A l'instant où cette évidence m'effleura l'esprit ma vision se brouilla et ma perception se modifia, une image se substituant à l'autre comme sur une télé mal réglée. Le cloître et les buissons étaient toujours là, mais les fleurs avaient disparu. Les feuilles étaient plus ternes et clairsemées et se paraient, pour certaines, de teintes orangés et rouilles. La luminosité blafarde et la bise charriant des feuilles mortes, rendait l'endroit mélancolique et presque triste.

Je ne me rendis compte que je m'étais arrêtée que lorsque la main de Nicolas tira sur la mienne. Il me lança un regard interrogateur alors qu'un bourdon me frôlait visant un bouquet de clochettes violettes. Je fis les trois pas qui nous séparait en le rassurant d'un sourire. Il se doutait déjà qu'une illusion était à l'œuvre ici, ma confirmation pouvait attendre que nous ne soyons plus entourés de regards curieux.

Nous continuâmes à suivre Azaldée qui saluait avec un grand sourire tous les gens que nous croisions sans pour autant expliquer notre présence ou qui nous étions. Certains nous regardaient curieusement mais d'autres ne se cachaient pas pour afficher leur hostilité à notre égard. Azaldée continuait à sinuer dans les différentes allées sans y faire attention et nous fîmes de même, mais je perçus sans peine le soulagement général lorsque nous atteignîmes enfin l'ancienne église rénové.

Le bâtiment était encore plus impressionnant vu de près. Haut de près de dix mètres il nous dominait de sa hauteur mais sans nous écraser. Le soleil scintillait sur les panneaux de verre, réfléchissant la lumière et nous empêchant de distinguer ce qui se trouvait à l'intérieur. La porte automatique s'ouvrit dans un léger chuintement me sortant de ma contemplation et nous pénétrâmes à l'intérieur à la suite de la jeune sorcière.

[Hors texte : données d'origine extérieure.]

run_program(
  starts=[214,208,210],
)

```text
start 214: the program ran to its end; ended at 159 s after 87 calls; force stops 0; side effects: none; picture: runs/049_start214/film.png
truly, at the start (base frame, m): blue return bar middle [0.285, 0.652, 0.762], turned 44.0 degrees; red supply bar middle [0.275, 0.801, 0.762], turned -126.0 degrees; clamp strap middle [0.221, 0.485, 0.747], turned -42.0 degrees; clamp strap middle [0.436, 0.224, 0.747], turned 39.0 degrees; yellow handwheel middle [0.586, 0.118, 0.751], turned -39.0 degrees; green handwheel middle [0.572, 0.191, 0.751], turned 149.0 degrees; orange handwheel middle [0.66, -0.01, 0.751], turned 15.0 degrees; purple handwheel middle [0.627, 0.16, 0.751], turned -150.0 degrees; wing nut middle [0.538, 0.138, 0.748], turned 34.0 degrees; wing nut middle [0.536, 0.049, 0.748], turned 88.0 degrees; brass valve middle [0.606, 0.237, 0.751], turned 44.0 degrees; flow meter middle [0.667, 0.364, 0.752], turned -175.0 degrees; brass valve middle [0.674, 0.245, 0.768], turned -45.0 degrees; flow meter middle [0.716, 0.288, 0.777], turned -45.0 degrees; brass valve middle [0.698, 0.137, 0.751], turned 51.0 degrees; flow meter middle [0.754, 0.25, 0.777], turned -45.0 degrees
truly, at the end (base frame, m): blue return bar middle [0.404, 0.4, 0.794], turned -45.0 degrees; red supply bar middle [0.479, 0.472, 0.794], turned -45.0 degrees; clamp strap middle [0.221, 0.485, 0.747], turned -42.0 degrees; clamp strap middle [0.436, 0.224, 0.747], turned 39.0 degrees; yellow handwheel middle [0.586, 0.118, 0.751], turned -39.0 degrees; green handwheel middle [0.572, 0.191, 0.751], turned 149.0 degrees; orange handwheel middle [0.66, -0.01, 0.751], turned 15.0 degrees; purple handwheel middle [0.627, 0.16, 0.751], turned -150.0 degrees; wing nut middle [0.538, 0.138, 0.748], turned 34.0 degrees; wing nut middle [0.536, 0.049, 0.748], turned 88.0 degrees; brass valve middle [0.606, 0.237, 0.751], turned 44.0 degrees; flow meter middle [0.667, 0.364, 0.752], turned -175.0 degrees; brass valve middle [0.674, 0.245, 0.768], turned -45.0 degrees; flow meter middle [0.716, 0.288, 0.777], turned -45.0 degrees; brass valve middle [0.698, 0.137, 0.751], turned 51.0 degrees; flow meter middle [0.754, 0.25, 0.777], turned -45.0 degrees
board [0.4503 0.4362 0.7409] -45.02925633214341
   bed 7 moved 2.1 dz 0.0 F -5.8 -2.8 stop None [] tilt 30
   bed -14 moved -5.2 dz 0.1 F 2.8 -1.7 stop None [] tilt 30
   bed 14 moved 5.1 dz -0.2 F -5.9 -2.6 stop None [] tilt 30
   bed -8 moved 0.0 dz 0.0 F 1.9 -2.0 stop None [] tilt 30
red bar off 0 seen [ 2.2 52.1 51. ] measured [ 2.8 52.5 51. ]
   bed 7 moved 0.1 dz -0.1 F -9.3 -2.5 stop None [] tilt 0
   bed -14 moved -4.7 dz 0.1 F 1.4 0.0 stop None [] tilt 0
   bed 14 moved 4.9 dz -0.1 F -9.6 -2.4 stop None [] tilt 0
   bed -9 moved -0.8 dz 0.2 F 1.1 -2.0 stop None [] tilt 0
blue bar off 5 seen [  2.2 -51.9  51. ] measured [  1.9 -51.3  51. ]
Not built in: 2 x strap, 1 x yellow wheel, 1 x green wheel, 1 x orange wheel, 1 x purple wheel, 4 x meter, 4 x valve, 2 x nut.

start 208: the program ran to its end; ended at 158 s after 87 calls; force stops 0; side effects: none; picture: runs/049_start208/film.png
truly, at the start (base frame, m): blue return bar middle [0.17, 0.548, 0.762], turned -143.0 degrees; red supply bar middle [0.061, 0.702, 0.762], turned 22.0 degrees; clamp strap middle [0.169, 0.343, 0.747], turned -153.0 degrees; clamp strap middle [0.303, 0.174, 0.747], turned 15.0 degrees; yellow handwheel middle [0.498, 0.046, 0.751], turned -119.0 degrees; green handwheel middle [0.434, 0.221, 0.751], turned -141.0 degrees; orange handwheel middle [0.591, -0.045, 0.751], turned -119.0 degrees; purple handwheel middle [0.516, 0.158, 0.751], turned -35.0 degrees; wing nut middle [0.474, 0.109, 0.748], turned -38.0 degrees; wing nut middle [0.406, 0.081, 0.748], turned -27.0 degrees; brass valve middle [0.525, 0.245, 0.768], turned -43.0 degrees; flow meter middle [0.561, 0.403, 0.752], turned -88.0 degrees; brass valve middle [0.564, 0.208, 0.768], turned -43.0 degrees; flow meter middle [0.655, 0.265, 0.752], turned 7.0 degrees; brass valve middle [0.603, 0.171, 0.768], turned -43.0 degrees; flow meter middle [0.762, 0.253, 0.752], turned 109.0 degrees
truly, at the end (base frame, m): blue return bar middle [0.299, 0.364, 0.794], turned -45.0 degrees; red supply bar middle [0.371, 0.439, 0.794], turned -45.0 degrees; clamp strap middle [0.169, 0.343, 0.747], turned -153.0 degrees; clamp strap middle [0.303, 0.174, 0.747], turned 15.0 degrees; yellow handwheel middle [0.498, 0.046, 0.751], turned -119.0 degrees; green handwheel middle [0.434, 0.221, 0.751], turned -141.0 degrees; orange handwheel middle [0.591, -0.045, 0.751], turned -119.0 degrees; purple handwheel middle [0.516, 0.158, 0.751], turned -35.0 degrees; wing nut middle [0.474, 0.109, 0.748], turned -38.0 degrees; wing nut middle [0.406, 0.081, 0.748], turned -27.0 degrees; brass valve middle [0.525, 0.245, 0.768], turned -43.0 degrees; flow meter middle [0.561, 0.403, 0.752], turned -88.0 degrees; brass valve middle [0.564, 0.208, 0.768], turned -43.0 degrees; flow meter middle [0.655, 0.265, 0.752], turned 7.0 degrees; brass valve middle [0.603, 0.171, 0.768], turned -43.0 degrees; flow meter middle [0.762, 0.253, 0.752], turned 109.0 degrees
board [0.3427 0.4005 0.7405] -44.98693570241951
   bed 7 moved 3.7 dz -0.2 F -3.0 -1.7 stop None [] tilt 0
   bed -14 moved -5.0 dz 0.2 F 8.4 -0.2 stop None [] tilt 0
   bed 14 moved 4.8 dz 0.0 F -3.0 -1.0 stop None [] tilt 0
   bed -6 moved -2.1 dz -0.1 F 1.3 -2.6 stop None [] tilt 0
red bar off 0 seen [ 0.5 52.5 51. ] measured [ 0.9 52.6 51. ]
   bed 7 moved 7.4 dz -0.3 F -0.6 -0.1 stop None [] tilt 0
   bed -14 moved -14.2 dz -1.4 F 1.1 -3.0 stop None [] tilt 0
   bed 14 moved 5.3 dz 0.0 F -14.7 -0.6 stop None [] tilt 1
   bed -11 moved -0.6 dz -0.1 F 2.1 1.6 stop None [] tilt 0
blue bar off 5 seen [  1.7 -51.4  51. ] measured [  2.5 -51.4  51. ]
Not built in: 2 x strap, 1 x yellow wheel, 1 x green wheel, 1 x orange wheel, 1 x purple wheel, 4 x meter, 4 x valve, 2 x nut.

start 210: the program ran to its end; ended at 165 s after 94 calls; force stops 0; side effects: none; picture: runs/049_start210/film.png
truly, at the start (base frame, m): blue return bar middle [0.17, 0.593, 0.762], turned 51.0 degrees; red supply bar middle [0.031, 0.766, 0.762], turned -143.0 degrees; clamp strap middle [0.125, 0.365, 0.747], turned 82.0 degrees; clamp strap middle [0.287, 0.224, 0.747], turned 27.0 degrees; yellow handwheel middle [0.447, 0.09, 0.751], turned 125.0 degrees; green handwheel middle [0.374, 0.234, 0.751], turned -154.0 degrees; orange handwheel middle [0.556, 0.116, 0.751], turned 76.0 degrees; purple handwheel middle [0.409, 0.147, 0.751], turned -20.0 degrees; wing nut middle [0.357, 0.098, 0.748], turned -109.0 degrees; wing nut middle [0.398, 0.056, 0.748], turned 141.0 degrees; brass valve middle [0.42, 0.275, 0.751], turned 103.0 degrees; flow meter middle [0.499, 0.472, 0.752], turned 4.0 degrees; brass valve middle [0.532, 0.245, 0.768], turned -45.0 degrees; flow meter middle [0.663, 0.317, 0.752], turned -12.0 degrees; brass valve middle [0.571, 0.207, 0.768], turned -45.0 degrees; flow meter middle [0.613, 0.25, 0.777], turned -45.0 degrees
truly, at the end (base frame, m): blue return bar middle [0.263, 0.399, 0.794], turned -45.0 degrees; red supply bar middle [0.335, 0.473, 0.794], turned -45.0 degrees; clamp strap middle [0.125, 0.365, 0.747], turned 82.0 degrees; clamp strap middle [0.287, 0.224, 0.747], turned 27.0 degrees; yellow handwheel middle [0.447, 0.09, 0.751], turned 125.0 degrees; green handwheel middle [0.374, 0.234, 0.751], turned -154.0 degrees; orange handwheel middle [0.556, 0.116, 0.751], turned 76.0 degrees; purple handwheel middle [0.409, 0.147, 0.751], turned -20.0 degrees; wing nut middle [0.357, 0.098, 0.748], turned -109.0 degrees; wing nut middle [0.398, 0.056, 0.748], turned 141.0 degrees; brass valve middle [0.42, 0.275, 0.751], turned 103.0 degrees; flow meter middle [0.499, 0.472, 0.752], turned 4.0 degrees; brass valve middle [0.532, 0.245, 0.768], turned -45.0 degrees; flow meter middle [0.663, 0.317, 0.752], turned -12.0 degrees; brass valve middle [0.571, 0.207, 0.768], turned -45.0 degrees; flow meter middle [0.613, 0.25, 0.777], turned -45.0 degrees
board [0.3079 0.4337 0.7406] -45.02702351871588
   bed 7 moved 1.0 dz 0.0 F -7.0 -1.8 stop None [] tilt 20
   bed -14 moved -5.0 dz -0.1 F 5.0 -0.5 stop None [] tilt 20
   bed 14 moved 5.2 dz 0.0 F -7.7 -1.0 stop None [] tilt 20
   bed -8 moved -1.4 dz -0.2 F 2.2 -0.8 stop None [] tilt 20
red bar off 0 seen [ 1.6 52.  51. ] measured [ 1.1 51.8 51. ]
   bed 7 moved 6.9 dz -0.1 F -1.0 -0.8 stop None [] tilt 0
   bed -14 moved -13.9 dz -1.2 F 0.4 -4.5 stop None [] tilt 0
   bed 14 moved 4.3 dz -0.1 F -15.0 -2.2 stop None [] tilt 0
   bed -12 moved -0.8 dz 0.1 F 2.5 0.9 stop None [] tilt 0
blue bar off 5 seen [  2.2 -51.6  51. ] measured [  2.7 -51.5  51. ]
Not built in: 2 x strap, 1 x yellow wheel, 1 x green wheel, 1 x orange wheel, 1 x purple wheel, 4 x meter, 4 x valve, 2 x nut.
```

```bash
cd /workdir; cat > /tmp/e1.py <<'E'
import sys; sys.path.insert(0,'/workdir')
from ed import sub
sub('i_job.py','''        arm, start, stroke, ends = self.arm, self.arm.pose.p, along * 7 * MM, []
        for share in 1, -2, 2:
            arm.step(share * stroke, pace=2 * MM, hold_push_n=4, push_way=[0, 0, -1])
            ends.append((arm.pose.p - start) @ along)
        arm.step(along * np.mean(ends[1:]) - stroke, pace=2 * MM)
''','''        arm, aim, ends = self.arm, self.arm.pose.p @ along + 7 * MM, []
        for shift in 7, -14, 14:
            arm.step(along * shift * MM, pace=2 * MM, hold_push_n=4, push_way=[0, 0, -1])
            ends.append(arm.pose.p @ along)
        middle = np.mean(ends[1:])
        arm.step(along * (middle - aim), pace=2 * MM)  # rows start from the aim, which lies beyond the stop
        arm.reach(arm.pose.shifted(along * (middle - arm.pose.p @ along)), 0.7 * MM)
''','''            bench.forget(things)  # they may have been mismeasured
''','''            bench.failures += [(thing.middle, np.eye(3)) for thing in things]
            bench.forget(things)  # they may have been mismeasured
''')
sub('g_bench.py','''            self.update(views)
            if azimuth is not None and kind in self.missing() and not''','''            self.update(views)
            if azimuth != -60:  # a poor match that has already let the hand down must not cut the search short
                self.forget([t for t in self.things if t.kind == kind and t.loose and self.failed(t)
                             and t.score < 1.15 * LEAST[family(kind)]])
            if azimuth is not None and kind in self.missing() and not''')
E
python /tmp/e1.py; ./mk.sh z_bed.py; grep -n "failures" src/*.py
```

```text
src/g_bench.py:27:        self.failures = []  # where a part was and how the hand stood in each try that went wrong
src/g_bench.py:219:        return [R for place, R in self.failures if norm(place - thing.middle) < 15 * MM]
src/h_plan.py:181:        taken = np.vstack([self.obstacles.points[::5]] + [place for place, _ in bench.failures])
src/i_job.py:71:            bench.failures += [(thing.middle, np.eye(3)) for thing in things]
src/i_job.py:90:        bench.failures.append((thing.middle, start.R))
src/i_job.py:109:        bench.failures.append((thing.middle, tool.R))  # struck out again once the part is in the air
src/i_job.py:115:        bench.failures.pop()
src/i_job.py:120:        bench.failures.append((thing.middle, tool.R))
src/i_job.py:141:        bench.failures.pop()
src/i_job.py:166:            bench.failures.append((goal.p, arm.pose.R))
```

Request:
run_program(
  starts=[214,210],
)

Zen était le mot qui convenait pour décrire l'ambiance régnant à l'intérieur. La pièce, immense, était totalement recouverte d'un dallage imitation parquet en Teck et un bassin, surmonté d'une oasis de verdure tropicale, trônait en son centre, entouré de bancs en bois. Plusieurs couloirs s'ouvraient dans les murs en pierres, mitoyens aux autres bâtiments plus ancien. Azaldée s'approcha d'un grand comptoir en marbre, disposé presque immédiatement à droite de l'entrée. Une jeune femme aux cheveux tressés et vêtu d'un stricte tailleur noir, nous accueillit avec un sourire de commande.

— Salutations, Incka. Je dois faire un signalement M 20 et nous sommes attendus dans la grande salle.

— Salutations, archiviste Azaldée. La Grande prêtresse vous attendra dans la salle haute, elle a pensé que vous y seriez plus tranquille pour discuter, lui répondit-elle en lui tendant une fiche cartonnée couleur bleu layette.

Azaldée ferma les yeux et apposa sa paume sur le bristol qui se mit à luire avant de passer du bleu au violet.

— Votre signalement est enregistré. Compte tenu de son importance, il sera traité en priorité.

La jeune sorcière se contenta d'un signe de tête avant de tourner les talons sans un mot de plus et nous invitant à la suivre. Nous échangeâmes des regards interloqués, un peu déstabilisé par toute cette froideur et tout ce protocole rigide et impersonnel. Si c'était réellement ça la vie quotidienne du convent, sorcière ou pas, jamais je n'aurais pu vivre ici.